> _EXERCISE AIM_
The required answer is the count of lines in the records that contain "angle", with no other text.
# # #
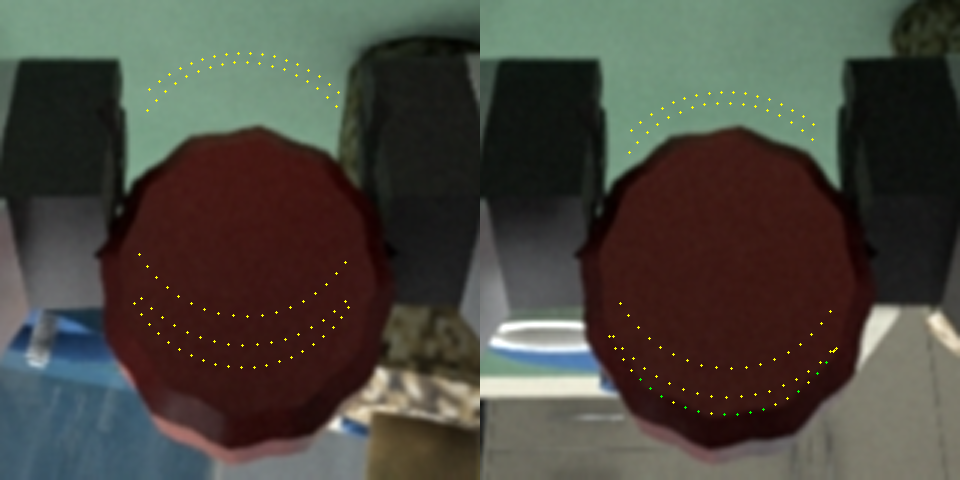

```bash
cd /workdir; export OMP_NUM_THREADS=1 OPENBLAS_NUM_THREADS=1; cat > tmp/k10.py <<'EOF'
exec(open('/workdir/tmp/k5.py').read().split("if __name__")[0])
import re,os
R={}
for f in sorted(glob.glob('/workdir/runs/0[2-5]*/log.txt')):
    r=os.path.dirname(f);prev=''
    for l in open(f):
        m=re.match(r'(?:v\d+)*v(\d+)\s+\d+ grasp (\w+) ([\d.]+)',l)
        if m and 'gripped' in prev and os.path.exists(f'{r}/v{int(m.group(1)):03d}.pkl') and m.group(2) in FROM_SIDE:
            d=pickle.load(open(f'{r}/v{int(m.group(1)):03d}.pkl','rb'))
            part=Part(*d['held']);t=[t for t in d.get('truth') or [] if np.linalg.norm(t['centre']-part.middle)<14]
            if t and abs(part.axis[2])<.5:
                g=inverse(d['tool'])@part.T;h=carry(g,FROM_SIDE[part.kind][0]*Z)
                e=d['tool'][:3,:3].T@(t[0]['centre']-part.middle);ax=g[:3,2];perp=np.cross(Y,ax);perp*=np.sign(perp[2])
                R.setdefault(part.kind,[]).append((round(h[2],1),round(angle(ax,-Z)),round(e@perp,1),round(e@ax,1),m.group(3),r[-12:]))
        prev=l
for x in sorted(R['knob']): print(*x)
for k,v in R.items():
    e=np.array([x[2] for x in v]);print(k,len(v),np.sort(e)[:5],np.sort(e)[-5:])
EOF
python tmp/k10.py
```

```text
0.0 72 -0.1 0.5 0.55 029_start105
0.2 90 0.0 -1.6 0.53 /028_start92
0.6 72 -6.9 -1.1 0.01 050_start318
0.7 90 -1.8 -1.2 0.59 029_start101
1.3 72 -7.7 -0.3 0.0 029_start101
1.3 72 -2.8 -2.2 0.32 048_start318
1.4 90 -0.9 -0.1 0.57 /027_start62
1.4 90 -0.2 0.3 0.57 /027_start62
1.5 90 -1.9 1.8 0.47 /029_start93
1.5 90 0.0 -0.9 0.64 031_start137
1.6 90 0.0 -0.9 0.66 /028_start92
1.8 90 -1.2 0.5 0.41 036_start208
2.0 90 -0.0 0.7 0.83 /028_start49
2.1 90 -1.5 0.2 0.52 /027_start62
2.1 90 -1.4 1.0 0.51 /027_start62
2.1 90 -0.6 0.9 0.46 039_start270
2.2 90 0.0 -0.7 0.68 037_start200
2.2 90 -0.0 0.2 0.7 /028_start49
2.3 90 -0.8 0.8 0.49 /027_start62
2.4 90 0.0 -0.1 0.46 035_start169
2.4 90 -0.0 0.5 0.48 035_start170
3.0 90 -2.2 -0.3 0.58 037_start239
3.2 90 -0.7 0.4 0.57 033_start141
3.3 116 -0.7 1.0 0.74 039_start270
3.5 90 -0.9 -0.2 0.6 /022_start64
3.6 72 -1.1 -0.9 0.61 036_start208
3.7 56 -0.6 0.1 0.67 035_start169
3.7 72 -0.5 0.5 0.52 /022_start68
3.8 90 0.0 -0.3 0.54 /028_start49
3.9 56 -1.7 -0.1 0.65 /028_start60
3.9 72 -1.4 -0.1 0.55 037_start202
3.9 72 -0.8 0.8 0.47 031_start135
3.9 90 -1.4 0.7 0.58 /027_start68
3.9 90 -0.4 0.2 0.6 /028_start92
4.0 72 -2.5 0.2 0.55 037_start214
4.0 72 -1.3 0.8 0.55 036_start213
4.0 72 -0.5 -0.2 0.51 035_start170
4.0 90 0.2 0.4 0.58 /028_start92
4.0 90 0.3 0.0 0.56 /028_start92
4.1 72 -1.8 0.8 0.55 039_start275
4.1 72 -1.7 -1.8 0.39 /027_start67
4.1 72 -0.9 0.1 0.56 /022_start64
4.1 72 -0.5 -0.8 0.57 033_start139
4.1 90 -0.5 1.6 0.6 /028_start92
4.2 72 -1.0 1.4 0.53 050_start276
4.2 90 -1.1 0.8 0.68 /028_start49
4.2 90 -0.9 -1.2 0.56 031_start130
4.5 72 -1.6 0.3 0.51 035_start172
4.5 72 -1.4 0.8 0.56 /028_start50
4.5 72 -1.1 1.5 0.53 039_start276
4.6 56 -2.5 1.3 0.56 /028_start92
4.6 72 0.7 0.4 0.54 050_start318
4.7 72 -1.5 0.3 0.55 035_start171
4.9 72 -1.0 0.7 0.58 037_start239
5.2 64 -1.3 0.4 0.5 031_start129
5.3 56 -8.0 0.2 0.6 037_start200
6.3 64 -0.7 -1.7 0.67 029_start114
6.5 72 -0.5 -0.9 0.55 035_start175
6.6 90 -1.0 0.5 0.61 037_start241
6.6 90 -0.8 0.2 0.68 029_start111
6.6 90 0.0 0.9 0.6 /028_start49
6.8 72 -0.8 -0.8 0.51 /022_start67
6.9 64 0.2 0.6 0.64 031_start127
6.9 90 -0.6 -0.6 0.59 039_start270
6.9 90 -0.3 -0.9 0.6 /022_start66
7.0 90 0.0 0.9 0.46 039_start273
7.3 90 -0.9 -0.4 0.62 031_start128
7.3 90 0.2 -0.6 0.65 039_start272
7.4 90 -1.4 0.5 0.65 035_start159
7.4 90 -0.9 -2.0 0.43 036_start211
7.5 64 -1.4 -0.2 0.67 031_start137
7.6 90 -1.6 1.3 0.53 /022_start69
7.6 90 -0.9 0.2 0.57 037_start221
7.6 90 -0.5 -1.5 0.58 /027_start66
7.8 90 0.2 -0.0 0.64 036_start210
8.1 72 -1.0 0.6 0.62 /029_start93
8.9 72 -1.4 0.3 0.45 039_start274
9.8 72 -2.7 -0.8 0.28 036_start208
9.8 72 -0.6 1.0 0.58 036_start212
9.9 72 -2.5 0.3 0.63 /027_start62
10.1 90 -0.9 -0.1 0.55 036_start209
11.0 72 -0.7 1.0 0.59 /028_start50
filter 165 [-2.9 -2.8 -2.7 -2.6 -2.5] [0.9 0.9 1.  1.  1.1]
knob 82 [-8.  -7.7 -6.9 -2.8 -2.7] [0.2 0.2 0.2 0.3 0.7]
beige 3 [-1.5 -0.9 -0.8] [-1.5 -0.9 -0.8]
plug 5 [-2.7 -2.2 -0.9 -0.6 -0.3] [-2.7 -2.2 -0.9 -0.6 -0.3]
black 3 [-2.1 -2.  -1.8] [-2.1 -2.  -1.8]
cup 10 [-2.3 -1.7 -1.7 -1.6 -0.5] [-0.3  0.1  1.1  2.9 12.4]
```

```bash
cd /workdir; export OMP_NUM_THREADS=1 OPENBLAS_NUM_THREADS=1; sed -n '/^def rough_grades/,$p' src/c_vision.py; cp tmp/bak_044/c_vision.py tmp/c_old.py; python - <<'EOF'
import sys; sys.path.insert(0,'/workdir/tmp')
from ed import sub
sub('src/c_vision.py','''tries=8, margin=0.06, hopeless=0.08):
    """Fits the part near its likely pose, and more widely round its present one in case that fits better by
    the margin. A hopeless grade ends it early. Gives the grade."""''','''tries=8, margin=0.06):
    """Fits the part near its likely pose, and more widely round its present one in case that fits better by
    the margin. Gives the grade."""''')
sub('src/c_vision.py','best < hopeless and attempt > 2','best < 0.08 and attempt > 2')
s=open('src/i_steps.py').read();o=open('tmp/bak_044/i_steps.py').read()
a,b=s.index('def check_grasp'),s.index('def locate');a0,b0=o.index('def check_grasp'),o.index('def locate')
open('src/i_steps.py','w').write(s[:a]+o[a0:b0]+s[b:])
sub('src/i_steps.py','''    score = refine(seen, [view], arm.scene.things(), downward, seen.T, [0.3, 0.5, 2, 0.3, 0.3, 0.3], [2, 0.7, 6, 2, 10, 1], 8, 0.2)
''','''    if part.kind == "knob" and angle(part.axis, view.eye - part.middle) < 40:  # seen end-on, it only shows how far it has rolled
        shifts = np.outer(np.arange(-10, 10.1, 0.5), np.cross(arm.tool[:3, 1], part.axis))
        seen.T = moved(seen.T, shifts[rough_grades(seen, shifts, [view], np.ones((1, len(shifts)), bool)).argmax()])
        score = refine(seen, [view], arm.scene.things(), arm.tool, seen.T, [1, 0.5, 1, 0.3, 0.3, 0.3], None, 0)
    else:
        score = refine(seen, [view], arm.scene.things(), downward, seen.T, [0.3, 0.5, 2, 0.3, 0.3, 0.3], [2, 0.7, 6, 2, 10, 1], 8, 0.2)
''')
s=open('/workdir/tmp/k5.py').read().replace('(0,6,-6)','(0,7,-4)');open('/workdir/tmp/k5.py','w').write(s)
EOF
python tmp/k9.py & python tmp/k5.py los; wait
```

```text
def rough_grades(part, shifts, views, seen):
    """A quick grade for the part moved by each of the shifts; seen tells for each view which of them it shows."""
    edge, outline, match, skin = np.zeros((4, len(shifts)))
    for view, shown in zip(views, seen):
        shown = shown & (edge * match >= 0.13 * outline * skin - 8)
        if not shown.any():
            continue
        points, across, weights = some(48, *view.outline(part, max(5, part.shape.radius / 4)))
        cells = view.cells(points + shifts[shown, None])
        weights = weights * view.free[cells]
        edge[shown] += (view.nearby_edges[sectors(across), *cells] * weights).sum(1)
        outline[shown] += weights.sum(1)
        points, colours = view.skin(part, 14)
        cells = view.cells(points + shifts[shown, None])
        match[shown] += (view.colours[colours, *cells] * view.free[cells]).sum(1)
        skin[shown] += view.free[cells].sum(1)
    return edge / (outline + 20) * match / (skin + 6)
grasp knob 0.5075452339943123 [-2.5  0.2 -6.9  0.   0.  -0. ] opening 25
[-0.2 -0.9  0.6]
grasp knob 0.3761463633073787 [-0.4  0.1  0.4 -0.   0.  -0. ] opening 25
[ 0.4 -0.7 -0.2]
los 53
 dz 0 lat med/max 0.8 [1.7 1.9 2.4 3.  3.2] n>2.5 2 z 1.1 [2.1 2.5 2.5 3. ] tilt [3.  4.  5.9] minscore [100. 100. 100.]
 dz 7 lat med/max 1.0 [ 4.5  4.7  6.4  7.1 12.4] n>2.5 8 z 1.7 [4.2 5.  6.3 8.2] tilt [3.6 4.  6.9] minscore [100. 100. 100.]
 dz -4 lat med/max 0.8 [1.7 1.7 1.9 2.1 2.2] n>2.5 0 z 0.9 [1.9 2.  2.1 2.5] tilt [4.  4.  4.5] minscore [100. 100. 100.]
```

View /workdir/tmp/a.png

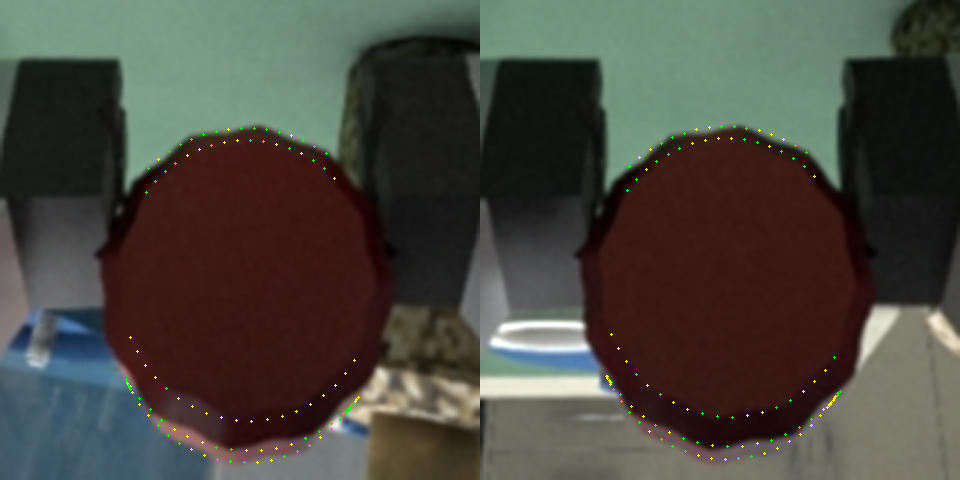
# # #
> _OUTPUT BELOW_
2